Are you being deliberately obtuse? In 2011 (per you link), NBN was going to be 
fibre-to-the-premise. There was no technical need to buy any HFC or copper, and 
as you say, compensation was for destroying an existing business model.

But the world moved on. As per the links I posted, we’re (whether it be 
customers, or future taxpayers) are now paying for a decision to acquire the 
Optus and Telstra HFC networks.

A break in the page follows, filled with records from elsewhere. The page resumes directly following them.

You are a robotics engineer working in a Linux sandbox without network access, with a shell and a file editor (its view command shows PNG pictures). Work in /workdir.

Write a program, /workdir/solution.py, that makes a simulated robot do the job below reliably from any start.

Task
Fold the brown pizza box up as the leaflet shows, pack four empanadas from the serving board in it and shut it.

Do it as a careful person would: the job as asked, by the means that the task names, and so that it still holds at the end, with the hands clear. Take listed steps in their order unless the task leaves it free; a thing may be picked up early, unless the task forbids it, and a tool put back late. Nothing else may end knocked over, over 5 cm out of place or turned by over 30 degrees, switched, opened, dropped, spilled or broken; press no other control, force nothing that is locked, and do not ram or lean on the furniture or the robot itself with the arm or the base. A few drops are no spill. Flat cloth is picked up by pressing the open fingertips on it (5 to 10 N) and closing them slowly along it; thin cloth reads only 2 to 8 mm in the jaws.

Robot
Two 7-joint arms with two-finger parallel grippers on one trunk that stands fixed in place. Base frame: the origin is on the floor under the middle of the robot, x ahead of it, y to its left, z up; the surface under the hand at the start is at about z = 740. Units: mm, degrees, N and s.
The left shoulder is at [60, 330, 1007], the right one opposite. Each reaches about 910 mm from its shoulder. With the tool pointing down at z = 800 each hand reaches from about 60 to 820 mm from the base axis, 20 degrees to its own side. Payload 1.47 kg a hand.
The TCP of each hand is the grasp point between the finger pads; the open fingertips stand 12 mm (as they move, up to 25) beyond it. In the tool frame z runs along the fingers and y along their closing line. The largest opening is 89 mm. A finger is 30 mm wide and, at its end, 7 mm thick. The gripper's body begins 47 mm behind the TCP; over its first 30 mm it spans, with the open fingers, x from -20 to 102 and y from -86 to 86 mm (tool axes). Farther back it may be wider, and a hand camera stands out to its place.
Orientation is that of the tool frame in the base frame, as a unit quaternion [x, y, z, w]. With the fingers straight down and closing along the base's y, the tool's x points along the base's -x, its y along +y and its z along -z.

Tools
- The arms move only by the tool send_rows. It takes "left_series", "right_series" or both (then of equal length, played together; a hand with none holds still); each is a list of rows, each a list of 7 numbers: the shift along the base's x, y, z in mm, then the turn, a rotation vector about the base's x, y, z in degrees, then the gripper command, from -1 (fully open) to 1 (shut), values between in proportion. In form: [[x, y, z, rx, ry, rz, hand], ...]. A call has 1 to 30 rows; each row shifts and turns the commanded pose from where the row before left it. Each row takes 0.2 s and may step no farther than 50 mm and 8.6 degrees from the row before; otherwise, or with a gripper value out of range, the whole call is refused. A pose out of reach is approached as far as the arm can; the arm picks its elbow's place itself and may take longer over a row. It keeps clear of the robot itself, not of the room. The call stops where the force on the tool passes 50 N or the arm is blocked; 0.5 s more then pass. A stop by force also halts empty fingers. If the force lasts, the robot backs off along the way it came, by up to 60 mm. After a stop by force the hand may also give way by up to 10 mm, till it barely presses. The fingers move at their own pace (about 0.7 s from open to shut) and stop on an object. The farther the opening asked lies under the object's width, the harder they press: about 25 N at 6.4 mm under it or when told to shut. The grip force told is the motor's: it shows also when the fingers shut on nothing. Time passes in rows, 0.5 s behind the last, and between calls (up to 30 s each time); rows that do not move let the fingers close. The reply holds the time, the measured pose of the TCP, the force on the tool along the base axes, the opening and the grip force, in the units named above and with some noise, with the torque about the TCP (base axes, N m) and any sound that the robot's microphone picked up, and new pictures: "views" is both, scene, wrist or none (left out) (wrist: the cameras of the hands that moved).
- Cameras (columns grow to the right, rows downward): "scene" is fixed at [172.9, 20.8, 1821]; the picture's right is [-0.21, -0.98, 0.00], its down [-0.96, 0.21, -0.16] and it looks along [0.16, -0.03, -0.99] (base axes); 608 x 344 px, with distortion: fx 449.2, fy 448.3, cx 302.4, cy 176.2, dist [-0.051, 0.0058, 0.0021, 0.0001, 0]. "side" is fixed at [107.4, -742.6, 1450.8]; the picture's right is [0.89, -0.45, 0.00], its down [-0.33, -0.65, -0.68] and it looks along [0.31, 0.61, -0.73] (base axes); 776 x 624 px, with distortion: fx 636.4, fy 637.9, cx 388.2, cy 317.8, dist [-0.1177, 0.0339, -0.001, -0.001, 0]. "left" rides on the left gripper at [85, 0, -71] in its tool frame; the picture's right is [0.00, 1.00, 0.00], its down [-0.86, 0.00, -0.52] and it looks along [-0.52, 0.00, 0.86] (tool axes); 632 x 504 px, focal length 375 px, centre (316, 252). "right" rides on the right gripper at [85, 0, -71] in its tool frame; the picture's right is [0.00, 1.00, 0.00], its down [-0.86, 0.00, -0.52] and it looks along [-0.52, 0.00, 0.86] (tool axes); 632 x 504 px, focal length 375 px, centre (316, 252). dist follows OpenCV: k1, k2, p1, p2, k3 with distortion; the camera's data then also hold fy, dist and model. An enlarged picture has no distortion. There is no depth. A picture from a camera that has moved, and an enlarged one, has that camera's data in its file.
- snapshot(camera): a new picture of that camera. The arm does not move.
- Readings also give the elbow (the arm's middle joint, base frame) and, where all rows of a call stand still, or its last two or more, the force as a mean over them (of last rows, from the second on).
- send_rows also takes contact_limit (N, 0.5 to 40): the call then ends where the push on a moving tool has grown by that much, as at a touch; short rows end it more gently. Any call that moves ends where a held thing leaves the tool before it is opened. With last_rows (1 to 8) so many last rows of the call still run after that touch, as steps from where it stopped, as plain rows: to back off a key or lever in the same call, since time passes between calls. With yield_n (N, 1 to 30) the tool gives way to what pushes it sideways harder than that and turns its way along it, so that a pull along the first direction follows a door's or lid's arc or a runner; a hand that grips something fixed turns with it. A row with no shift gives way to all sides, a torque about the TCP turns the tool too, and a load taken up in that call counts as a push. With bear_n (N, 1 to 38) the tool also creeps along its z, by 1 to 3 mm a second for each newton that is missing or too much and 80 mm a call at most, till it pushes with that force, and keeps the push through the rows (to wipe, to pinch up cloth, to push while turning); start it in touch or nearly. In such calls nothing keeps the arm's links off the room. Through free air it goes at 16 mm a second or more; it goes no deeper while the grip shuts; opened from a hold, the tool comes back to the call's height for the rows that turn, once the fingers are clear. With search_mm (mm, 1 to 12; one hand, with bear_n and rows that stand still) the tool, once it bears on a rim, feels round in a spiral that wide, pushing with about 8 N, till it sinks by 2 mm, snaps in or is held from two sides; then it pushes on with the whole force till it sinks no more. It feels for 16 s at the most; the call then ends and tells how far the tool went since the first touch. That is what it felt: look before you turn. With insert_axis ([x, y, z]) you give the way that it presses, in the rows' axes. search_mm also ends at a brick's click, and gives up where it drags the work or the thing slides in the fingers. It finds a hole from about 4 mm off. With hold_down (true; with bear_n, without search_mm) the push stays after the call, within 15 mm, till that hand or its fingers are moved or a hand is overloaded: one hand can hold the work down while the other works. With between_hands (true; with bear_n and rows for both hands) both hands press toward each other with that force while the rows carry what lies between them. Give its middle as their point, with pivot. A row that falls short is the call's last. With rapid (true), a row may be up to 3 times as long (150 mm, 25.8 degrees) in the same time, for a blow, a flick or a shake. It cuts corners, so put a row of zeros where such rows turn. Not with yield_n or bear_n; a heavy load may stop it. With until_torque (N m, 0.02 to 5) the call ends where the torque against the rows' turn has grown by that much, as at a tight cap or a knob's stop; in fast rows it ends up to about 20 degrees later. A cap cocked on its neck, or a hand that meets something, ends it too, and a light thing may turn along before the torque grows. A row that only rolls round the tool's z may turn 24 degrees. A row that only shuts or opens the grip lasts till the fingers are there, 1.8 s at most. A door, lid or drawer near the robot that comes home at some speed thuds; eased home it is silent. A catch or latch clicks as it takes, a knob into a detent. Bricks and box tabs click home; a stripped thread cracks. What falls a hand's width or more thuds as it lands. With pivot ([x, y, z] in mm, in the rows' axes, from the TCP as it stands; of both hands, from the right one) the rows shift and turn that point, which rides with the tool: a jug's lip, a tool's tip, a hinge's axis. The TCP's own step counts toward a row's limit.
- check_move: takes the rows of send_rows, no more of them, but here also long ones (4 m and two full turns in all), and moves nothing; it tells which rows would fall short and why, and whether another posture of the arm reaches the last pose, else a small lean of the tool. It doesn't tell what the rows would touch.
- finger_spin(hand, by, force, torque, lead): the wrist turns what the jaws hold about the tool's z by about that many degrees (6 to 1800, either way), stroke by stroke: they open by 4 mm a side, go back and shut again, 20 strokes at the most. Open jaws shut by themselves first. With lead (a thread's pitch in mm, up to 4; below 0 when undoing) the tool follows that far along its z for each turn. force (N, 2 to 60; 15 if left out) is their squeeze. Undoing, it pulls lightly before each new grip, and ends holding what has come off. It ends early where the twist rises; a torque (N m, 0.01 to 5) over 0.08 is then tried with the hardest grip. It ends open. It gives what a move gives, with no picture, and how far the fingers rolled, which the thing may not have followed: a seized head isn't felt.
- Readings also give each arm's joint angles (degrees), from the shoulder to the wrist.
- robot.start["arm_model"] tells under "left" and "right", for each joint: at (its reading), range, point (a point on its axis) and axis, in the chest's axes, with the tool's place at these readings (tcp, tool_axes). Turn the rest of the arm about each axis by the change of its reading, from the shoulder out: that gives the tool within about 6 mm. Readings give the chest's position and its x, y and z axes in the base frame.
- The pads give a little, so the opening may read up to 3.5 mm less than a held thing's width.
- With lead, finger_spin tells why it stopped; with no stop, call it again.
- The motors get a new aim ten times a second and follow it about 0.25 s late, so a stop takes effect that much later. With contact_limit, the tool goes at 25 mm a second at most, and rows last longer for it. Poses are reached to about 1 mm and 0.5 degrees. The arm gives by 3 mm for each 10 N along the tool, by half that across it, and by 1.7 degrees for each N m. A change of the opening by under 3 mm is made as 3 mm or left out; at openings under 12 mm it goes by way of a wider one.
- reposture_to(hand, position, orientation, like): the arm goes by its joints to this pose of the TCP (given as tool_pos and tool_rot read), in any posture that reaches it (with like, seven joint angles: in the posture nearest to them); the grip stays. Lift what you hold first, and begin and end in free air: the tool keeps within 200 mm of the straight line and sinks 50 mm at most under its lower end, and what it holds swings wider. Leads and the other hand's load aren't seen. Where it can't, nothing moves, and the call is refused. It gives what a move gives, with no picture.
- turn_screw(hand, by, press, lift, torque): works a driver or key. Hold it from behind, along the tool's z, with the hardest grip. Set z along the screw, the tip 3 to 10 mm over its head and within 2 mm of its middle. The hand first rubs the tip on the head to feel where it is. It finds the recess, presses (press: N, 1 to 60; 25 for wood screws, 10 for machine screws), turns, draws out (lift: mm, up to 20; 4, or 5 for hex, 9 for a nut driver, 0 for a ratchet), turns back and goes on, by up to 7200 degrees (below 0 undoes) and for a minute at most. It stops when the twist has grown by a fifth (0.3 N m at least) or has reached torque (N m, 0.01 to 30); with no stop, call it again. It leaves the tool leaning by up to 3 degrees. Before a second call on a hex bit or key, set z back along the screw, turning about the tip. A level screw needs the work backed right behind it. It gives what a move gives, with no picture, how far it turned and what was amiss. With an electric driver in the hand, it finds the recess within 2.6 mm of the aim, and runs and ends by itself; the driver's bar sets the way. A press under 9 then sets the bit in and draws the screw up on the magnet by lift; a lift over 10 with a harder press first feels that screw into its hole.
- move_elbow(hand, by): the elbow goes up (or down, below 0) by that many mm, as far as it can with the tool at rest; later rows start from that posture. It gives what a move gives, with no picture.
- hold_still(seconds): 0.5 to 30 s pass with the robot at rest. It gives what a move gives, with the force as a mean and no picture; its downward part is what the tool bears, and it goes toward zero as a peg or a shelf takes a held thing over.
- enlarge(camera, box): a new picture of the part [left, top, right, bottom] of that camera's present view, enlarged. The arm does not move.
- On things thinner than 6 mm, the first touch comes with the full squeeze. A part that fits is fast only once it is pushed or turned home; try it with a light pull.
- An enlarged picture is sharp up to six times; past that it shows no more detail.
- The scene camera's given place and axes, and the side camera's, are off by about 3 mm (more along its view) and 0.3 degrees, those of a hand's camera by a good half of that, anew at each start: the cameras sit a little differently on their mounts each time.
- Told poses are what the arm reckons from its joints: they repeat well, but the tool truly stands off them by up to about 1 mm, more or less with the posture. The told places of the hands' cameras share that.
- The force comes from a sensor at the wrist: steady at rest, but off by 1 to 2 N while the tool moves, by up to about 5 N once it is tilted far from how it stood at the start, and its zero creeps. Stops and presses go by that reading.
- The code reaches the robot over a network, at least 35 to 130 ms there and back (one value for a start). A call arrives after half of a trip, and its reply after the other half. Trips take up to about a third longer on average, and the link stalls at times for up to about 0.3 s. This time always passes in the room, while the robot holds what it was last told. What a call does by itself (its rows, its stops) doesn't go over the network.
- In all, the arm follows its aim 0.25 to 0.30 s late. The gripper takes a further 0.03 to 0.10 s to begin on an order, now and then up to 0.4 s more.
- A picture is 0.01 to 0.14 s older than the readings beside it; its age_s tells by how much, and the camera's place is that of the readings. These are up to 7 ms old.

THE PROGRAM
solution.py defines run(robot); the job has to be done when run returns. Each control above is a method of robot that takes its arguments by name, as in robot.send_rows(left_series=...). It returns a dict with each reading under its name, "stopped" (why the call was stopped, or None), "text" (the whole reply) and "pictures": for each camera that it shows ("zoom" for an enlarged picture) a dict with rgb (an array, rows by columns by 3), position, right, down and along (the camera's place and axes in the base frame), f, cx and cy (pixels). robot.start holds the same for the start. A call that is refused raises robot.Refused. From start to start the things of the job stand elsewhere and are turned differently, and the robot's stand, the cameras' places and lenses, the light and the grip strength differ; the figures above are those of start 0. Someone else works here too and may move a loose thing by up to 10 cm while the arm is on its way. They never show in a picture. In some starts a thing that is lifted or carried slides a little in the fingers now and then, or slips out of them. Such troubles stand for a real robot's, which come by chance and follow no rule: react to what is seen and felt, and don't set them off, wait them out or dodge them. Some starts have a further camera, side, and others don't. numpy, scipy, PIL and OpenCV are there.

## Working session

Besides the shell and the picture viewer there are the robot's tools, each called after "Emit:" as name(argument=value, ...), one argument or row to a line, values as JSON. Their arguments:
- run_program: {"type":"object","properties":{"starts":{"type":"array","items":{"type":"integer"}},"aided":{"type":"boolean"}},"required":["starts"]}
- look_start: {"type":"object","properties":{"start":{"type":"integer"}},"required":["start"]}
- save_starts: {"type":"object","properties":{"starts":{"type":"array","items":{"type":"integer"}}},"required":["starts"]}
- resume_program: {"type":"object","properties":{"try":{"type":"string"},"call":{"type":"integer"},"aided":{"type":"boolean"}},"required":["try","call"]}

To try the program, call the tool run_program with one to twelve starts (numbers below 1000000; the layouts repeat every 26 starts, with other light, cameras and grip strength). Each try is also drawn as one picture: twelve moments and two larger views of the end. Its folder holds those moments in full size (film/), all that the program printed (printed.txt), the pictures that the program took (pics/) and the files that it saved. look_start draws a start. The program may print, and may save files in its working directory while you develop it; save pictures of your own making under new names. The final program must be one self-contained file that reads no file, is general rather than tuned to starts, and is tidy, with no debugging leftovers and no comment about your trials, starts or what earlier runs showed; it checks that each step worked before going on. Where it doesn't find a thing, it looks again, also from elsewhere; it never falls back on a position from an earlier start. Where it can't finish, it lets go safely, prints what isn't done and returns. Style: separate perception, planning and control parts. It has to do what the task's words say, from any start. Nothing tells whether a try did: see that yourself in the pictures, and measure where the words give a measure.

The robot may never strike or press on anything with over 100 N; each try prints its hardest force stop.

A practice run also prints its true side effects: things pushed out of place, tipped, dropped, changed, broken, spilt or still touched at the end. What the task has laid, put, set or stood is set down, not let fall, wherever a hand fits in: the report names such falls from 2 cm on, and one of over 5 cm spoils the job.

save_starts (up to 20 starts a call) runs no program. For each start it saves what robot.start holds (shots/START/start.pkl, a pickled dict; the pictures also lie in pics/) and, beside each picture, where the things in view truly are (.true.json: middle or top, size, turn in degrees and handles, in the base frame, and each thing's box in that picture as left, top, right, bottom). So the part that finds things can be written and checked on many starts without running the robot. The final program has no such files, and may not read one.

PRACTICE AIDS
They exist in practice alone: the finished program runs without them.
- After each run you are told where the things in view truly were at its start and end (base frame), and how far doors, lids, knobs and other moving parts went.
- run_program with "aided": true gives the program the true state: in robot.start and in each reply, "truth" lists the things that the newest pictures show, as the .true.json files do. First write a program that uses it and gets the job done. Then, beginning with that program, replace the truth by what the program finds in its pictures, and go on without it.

A decision, in hindsight, probably wasn’t 
commercially (it was never really technically) smart



From: ozdotnet-boun...@ozdotnet.com [mailto:ozdotnet-boun...@ozdotnet.com] On 
Behalf Of David Connors
Sent: Friday, 5 January 2018 3:01 PM
To: ozDotNet <ozdotnet@ozdotnet.com>
Subject: Re: [OT] Internet use on 4G LTE

On Fri, 5 Jan 2018 at 13:52 Ken Schaefer 
<k...@adopenstatic.com<mailto:k...@adopenstatic.com>> wrote:
And:
3. Handing over ownership of the copper and HFC where NBN wanted to use them.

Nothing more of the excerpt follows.